Jednym z kandydatów, którzy szybko odpadli, jest Mark van Bommel. Były trener PSV nie był przekonany do obecnej kadry Twente, w której znajduje się również wypożyczony z Feyenoordu Ramiz Zerrouki. Streuer nie podziela jednak tych obaw. Jego zdaniem zespół jest silniejszy niż w poprzednim sezonie, choć rozumie zastrzeżenia Van Bommela. – To jego opinia i ma do niej prawo. Jednak równie dobrze można mieć podobne wątpliwości wobec kadr Feyenoordu czy Ajaksu – zauważa.

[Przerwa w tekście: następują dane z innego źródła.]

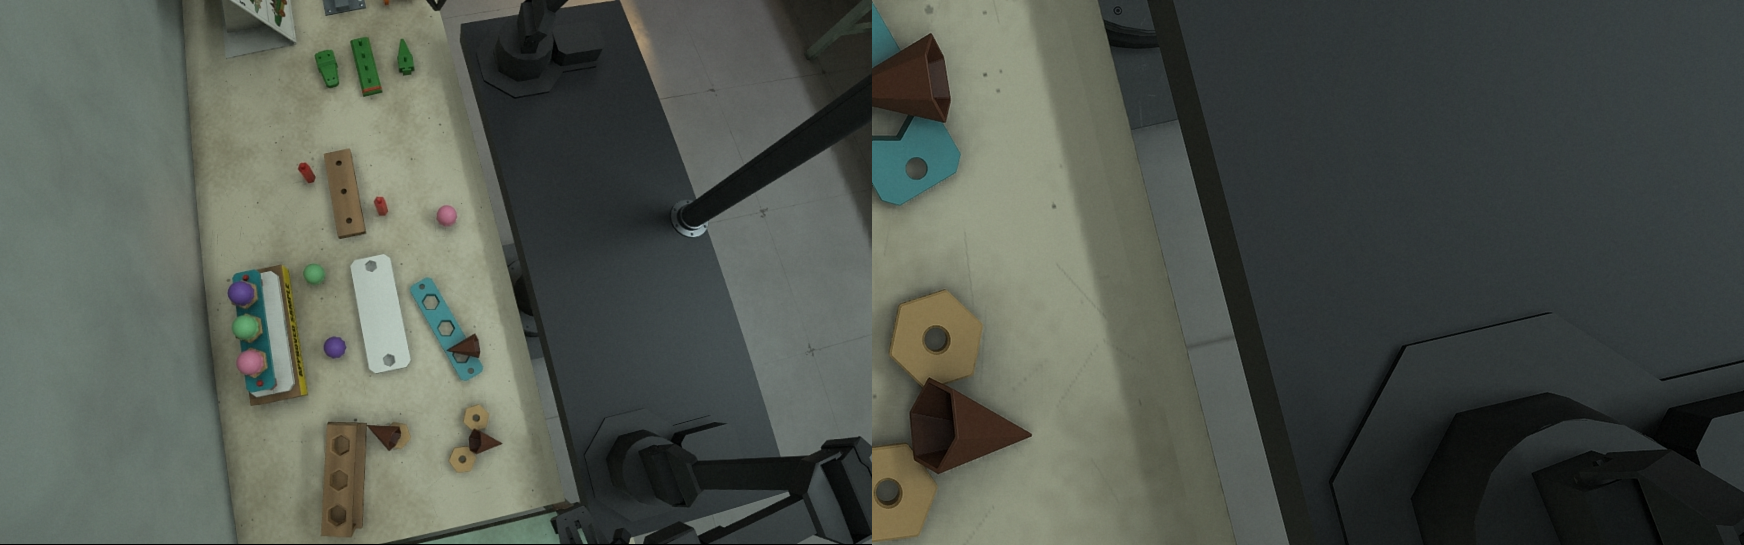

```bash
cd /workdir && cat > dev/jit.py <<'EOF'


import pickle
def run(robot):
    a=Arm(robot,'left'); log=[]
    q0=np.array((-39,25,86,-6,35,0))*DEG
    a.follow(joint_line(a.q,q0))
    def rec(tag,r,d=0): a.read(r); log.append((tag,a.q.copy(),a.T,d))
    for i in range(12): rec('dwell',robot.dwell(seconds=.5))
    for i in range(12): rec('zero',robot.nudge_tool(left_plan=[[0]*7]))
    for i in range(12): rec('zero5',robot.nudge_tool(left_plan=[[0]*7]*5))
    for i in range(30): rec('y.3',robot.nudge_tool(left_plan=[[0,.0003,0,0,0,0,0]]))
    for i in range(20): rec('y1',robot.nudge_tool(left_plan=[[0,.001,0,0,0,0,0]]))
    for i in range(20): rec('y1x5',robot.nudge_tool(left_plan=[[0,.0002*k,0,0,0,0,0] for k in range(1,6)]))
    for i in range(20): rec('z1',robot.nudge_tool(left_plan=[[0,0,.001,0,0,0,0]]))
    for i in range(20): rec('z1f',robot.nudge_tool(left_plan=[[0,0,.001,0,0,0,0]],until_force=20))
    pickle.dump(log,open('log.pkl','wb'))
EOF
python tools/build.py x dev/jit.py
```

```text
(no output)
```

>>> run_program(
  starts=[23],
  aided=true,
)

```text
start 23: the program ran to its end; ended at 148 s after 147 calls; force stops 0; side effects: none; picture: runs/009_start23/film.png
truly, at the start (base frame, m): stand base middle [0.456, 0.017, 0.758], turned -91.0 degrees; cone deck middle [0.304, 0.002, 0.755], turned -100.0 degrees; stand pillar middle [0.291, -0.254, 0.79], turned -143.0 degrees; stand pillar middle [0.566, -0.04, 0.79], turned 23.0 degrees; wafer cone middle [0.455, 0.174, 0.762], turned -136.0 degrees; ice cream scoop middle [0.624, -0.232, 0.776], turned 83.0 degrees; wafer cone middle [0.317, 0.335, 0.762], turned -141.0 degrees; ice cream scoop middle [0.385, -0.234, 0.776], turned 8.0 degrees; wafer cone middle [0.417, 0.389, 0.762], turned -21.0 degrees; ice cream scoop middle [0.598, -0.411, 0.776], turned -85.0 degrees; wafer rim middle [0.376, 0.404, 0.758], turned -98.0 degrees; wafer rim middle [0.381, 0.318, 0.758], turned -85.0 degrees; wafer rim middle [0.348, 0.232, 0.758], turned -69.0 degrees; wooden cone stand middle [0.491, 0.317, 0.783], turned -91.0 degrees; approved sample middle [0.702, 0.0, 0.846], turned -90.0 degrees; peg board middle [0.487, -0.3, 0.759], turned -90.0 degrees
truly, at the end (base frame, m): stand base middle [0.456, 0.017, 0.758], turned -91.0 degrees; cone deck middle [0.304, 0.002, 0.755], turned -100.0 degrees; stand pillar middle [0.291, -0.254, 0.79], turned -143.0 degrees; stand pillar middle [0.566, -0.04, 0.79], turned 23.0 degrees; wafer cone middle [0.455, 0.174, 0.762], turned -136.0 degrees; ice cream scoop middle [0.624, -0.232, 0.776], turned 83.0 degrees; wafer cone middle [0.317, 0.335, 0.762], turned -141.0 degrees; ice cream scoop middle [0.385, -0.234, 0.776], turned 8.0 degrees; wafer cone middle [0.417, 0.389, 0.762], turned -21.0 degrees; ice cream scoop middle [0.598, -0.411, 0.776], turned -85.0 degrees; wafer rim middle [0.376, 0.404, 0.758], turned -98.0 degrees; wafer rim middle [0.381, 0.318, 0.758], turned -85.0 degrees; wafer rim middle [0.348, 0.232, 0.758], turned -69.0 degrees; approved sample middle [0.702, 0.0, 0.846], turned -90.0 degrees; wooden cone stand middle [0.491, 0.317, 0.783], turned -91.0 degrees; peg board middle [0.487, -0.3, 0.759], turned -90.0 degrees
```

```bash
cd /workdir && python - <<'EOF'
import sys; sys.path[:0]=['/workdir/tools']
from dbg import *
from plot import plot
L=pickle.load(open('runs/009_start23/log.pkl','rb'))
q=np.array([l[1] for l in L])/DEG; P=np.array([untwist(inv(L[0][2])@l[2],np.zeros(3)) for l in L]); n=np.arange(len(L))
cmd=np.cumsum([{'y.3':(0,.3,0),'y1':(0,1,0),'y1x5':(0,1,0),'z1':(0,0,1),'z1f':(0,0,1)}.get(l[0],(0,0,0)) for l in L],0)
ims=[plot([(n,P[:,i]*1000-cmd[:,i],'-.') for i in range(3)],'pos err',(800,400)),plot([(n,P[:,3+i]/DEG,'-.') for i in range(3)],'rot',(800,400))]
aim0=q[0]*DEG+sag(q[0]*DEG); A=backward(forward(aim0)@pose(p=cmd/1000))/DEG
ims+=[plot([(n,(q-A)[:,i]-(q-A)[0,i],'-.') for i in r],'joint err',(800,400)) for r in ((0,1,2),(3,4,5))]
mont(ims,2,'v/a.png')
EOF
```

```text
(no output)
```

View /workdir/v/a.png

Nie do końca wiadomo, co Streuer miał na myśli, porównując Feyenoord do Twente, ponieważ drużyna z Rotterdamu dysponuje obecnie dobrze zbilansowanym składem, w którym są i młodsi zawodnicy, ale i ci starsi. Tymczasem FC Twente rozpoczęło rozgrywki słabo i zajmuje obecnie czternaste miejsce w tabeli.
Streuer podkreśla jednak, że najważniejsze jest znalezienie trenera, który będzie w pełni zaangażowany i z przekonaniem podejmie się tego wyzwania. – Musimy być szczerzy: początek sezonu był rozczarowujący. Chcieliśmy sprawdzić, jakie podejście ma Van Bommel, ale on jasno dał do zrozumienia, że nie jest zdecydowany. A my potrzebujemy szkoleniowca, który naprawdę chce podjąć się tej pracy – podsumowuje dyrektor techniczny.